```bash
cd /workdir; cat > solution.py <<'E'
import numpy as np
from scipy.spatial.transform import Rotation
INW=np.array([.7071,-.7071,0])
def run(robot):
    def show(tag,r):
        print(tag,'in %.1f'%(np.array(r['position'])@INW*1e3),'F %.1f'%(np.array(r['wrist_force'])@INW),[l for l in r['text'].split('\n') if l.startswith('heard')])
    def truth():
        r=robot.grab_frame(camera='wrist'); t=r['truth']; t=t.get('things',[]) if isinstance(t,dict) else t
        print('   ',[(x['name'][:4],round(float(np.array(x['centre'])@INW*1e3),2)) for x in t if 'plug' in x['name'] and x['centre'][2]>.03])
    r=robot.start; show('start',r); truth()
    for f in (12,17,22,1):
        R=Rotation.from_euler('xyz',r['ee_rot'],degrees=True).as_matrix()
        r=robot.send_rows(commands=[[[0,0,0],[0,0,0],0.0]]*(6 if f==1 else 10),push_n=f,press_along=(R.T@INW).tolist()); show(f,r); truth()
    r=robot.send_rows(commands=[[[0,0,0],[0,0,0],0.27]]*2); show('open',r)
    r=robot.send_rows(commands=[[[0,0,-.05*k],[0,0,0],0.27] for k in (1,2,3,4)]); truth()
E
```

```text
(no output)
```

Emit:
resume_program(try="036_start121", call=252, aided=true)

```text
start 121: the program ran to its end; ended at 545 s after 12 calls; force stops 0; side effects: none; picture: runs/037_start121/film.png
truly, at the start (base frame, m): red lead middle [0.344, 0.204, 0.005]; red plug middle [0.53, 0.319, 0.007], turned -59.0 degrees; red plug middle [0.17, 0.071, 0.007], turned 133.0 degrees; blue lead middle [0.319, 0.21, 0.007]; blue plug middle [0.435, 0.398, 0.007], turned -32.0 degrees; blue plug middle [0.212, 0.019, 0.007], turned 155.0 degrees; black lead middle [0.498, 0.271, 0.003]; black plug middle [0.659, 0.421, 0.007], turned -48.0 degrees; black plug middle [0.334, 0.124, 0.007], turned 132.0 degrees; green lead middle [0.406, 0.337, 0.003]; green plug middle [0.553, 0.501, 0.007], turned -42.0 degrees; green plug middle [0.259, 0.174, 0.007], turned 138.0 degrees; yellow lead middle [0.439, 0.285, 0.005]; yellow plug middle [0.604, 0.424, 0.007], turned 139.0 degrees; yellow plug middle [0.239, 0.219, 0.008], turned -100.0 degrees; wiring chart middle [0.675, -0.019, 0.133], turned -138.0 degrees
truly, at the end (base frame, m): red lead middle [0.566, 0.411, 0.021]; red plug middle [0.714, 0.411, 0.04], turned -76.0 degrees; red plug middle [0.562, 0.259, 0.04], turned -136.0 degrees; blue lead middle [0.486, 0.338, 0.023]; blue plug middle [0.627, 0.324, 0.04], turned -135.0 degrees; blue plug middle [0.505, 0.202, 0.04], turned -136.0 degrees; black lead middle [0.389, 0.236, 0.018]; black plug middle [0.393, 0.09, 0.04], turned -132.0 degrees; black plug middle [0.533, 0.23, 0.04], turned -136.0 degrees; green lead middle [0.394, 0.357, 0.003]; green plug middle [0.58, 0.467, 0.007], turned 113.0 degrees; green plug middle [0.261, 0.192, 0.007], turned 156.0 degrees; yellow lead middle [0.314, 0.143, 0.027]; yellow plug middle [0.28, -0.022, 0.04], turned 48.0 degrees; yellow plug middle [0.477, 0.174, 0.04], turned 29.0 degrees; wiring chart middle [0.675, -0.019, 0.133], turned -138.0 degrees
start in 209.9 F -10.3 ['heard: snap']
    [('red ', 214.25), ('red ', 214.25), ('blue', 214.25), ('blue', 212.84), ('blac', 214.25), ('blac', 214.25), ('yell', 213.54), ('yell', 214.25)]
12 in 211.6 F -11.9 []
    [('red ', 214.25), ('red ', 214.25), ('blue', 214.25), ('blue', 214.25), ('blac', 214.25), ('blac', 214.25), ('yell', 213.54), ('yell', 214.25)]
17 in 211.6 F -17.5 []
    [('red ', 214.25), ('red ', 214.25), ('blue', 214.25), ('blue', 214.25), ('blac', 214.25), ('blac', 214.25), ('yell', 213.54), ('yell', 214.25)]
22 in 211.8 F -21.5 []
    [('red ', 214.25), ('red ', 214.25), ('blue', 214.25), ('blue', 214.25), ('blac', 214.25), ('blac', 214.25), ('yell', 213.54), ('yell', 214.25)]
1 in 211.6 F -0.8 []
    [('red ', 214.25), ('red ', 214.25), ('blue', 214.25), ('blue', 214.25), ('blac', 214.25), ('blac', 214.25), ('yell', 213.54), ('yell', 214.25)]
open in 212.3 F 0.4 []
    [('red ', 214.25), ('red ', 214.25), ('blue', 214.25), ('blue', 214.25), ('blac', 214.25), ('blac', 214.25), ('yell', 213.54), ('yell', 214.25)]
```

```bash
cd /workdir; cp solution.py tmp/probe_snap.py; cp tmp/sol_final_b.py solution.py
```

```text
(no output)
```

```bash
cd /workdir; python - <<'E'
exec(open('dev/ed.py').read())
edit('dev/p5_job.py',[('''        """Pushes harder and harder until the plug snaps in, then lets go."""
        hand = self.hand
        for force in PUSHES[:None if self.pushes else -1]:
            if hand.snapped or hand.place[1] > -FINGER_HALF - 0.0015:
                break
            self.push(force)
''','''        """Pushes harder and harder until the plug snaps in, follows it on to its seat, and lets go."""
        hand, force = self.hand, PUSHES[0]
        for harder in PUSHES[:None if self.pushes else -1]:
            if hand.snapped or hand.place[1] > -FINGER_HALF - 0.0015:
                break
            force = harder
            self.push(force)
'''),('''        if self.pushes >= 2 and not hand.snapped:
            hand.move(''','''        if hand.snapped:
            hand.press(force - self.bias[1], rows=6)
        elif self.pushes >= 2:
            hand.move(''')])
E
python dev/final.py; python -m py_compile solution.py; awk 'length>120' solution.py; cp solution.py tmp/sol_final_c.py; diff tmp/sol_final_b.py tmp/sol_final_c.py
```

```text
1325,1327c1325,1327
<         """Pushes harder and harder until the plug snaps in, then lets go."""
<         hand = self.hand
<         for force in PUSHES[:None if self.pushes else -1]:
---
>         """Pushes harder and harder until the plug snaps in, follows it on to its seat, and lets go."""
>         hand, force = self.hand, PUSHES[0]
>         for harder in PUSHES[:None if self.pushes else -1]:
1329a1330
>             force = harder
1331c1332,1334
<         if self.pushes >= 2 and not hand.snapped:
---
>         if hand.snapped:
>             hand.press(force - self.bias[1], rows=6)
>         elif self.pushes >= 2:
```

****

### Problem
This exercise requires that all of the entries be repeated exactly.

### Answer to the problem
```bash
cd /workdir; cat > solution.py <<'E'
import numpy as np
from scipy.spatial.transform import Rotation
INW=np.array([.7071,-.7071,0])
def run(robot):
    def show(tag,r):
        print(tag,'in %.1f'%(np.array(r['position'])@INW*1e3),'F %.1f'%(np.array(r['wrist_force'])@INW),[l for l in r['text'].split('\n') if l.startswith('heard')])
    def truth():
        r=robot.grab_frame(camera='wrist'); t=r['truth']; t=t.get('things',[]) if isinstance(t,dict) else t
        print('   ',[(x['name'][:4],round(float(np.array(x['centre'])@INW*1e3),2)) for x in t if 'plug' in x['name'] and x['centre'][2]>.03])
    r=robot.start; show('start',r); truth()
    for f in (12,17,22,1):
        R=Rotation.from_euler('xyz',r['ee_rot'],degrees=True).as_matrix()
        r=robot.send_rows(commands=[[[0,0,0],[0,0,0],0.0]]*(6 if f==1 else 10),push_n=f,press_along=(R.T@INW).tolist()); show(f,r); truth()
    r=robot.send_rows(commands=[[[0,0,0],[0,0,0],0.27]]*2); show('open',r)
    r=robot.send_rows(commands=[[[0,0,-.05*k],[0,0,0],0.27] for k in (1,2,3,4)]); truth()
E
```

```text
(no output)
```

Emit:
resume_program(try="036_start121", call=252, aided=true)

```text
start 121: the program ran to its end; ended at 545 s after 12 calls; force stops 0; side effects: none; picture: runs/037_start121/film.png
truly, at the start (base frame, m): red lead middle [0.344, 0.204, 0.005]; red plug middle [0.53, 0.319, 0.007], turned -59.0 degrees; red plug middle [0.17, 0.071, 0.007], turned 133.0 degrees; blue lead middle [0.319, 0.21, 0.007]; blue plug middle [0.435, 0.398, 0.007], turned -32.0 degrees; blue plug middle [0.212, 0.019, 0.007], turned 155.0 degrees; black lead middle [0.498, 0.271, 0.003]; black plug middle [0.659, 0.421, 0.007], turned -48.0 degrees; black plug middle [0.334, 0.124, 0.007], turned 132.0 degrees; green lead middle [0.406, 0.337, 0.003]; green plug middle [0.553, 0.501, 0.007], turned -42.0 degrees; green plug middle [0.259, 0.174, 0.007], turned 138.0 degrees; yellow lead middle [0.439, 0.285, 0.005]; yellow plug middle [0.604, 0.424, 0.007], turned 139.0 degrees; yellow plug middle [0.239, 0.219, 0.008], turned -100.0 degrees; wiring chart middle [0.675, -0.019, 0.133], turned -138.0 degrees
truly, at the end (base frame, m): red lead middle [0.566, 0.411, 0.021]; red plug middle [0.714, 0.411, 0.04], turned -76.0 degrees; red plug middle [0.562, 0.259, 0.04], turned -136.0 degrees; blue lead middle [0.486, 0.338, 0.023]; blue plug middle [0.627, 0.324, 0.04], turned -135.0 degrees; blue plug middle [0.505, 0.202, 0.04], turned -136.0 degrees; black lead middle [0.389, 0.236, 0.018]; black plug middle [0.393, 0.09, 0.04], turned -132.0 degrees; black plug middle [0.533, 0.23, 0.04], turned -136.0 degrees; green lead middle [0.394, 0.357, 0.003]; green plug middle [0.58, 0.467, 0.007], turned 113.0 degrees; green plug middle [0.261, 0.192, 0.007], turned 156.0 degrees; yellow lead middle [0.314, 0.143, 0.027]; yellow plug middle [0.28, -0.022, 0.04], turned 48.0 degrees; yellow plug middle [0.477, 0.174, 0.04], turned 29.0 degrees; wiring chart middle [0.675, -0.019, 0.133], turned -138.0 degrees
start in 209.9 F -10.3 ['heard: snap']
    [('red ', 214.25), ('red ', 214.25), ('blue', 214.25), ('blue', 212.84), ('blac', 214.25), ('blac', 214.25), ('yell', 213.54), ('yell', 214.25)]
12 in 211.6 F -11.9 []
    [('red ', 214.25), ('red ', 214.25), ('blue', 214.25), ('blue', 214.25), ('blac', 214.25), ('blac', 214.25), ('yell', 213.54), ('yell', 214.25)]
17 in 211.6 F -17.5 []
    [('red ', 214.25), ('red ', 214.25), ('blue', 214.25), ('blue', 214.25), ('blac', 214.25), ('blac', 214.25), ('yell', 213.54), ('yell', 214.25)]
22 in 211.8 F -21.5 []
    [('red ', 214.25), ('red ', 214.25), ('blue', 214.25), ('blue', 214.25), ('blac', 214.25), ('blac', 214.25), ('yell', 213.54), ('yell', 214.25)]
1 in 211.6 F -0.8 []
    [('red ', 214.25), ('red ', 214.25), ('blue', 214.25), ('blue', 214.25), ('blac', 214.25), ('blac', 214.25), ('yell', 213.54), ('yell', 214.25)]
open in 212.3 F 0.4 []
    [('red ', 214.25), ('red ', 214.25), ('blue', 214.25), ('blue', 214.25), ('blac', 214.25), ('blac', 214.25), ('yell', 213.54), ('yell', 214.25)]
```

```bash
cd /workdir; cp solution.py tmp/probe_snap.py; cp tmp/sol_final_b.py solution.py
```

```text
(no output)
```

```bash
cd /workdir; python - <<'E'
exec(open('dev/ed.py').read())
edit('dev/p5_job.py',[('''        """Pushes harder and harder until the plug snaps in, then lets go."""
        hand = self.hand
        for force in PUSHES[:None if self.pushes else -1]:
            if hand.snapped or hand.place[1] > -FINGER_HALF - 0.0015:
                break
            self.push(force)
''','''        """Pushes harder and harder until the plug snaps in, follows it on to its seat, and lets go."""
        hand, force = self.hand, PUSHES[0]
        for harder in PUSHES[:None if self.pushes else -1]:
            if hand.snapped or hand.place[1] > -FINGER_HALF - 0.0015:
                break
            force = harder
            self.push(force)
'''),('''        if self.pushes >= 2 and not hand.snapped:
            hand.move(''','''        if hand.snapped:
            hand.press(force - self.bias[1], rows=6)
        elif self.pushes >= 2:
            hand.move(''')])
E
python dev/final.py; python -m py_compile solution.py; awk 'length>120' solution.py; cp solution.py tmp/sol_final_c.py; diff tmp/sol_final_b.py tmp/sol_final_c.py
```

```text
1325,1327c1325,1327
<         """Pushes harder and harder until the plug snaps in, then lets go."""
<         hand = self.hand
<         for force in PUSHES[:None if self.pushes else -1]:
---
>         """Pushes harder and harder until the plug snaps in, follows it on to its seat, and lets go."""
>         hand, force = self.hand, PUSHES[0]
>         for harder in PUSHES[:None if self.pushes else -1]:
1329a1330
>             force = harder
1331c1332,1334
<         if self.pushes >= 2 and not hand.snapped:
---
>         if hand.snapped:
>             hand.press(force - self.bias[1], rows=6)
>         elif self.pushes >= 2:
```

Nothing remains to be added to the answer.